Linguajar alegre por entre cantigas da época e da tradição popular a desmantar o milho, a fabricar adobos nas dunas junto à mata e depois na construção solidária das casas modestas, na apanha do tremoço, nas novenas que boas almas organizavam para pagar promessas, nas festas e romarias da região, sempre alimentadas pelo espírito de convivência dos gafanhões. De tudo, restam na nossa memória cenas do quotidiano desta gente humilde, mas determinada, que fez as Gafanhas dos nossos dias, o orgulho dos que hoje, vindos de perto e de longe, de quase todo o Portugal, incluindo regiões autónomas e, ainda, dos actuais países de expressão oficial portuguesa, fazem parte integrante dos povos desta península da Gafanha. E todos estes, com a sua maneira de falar e de dizer o essencial do dia-a-dia, de cantar e de rir, de trabalhar e de viver, deram um pouco de si aos povos autóctones, num entrosamento muito feliz.
Mas hoje e aqui, onde nos apetecia continuar a recordar coisas de antanho que vivemos, vamos falar do linguajar destes povos, marcados, e de que maneira, pela vida agreste que as nortadas ainda mais agreste tornavam.
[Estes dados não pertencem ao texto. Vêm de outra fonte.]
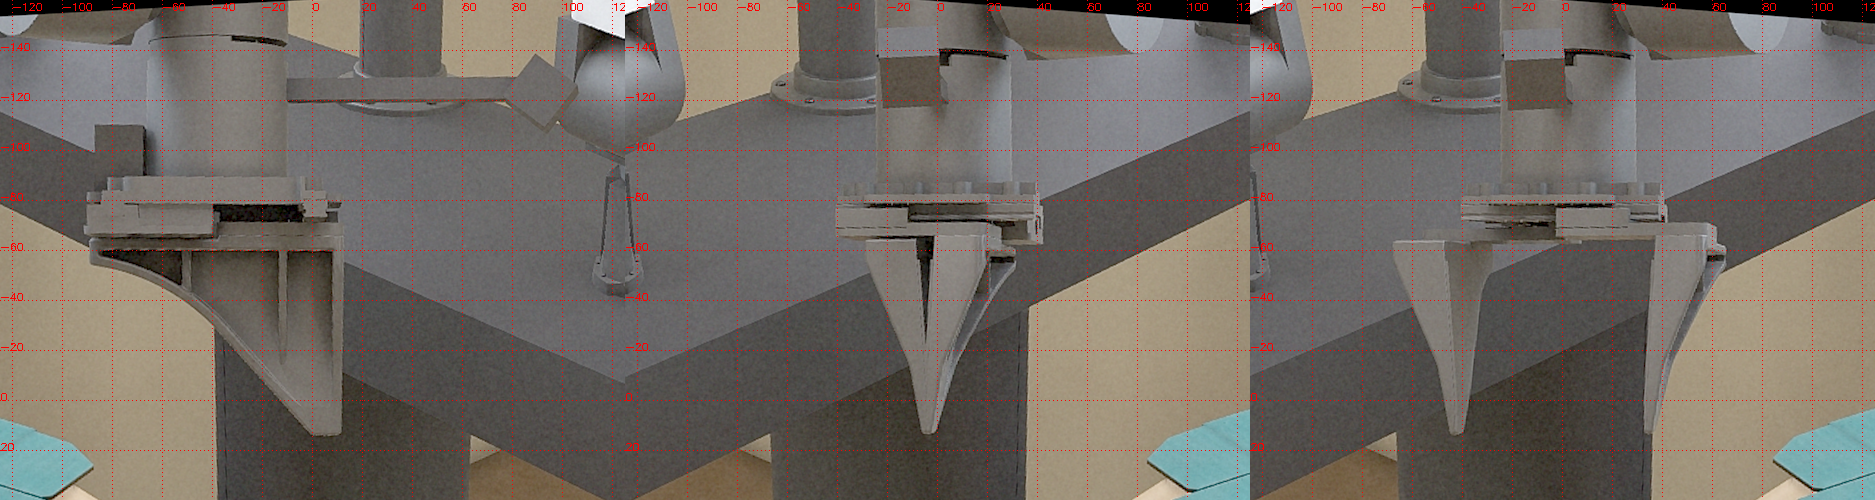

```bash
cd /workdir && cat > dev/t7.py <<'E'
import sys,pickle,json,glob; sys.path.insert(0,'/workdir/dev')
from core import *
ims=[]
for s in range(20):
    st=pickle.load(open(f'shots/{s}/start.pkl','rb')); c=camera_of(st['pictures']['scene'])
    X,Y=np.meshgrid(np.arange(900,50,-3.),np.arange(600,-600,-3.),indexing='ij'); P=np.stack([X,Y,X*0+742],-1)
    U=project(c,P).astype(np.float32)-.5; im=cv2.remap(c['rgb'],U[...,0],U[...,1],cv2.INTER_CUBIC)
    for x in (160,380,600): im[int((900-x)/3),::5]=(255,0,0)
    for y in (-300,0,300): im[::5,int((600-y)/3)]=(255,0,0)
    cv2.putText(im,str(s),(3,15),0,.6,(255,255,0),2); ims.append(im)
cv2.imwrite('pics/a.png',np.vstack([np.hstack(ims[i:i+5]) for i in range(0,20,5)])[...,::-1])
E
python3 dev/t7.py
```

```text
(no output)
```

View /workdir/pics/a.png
Não se trata de uma língua propriamente dita, muito menos de um dialecto, mas única e simplesmente do modo de falar de um povo em que, ainda há meio século, predominava um grande analfabetismo. As meninas não iam obrigatoriamente à escola, e entre os rapazes muitos se esquivavam. E quando não se esquivavam, cedo perdiam o contacto com as letras, porque o trabalho, mesmo em meninos, os absorvia, quer nas tarefas agrícolas e nas marinhas de sal, quer na construção civil, na pesca e na ria. E ainda em indústrias então nascentes, tanto nas Gafanhas, como no concelho de Ílhavo e em Aveiro. A emigração também começou a marcar a nossa gente, e de que maneira, disso ficando rastos de hábitos de vida diferenciados, casas que nada têm a ver com a nossa identidade geográfica e humana, e o espírito de aventura e a determinação que perduram na juventude de hoje!

Fernando Martins

NB: Parte n.º 1 da palestra proferida no II Colóquio organizado pelo Grupo Etnográfico da Gafanha da Nazaré.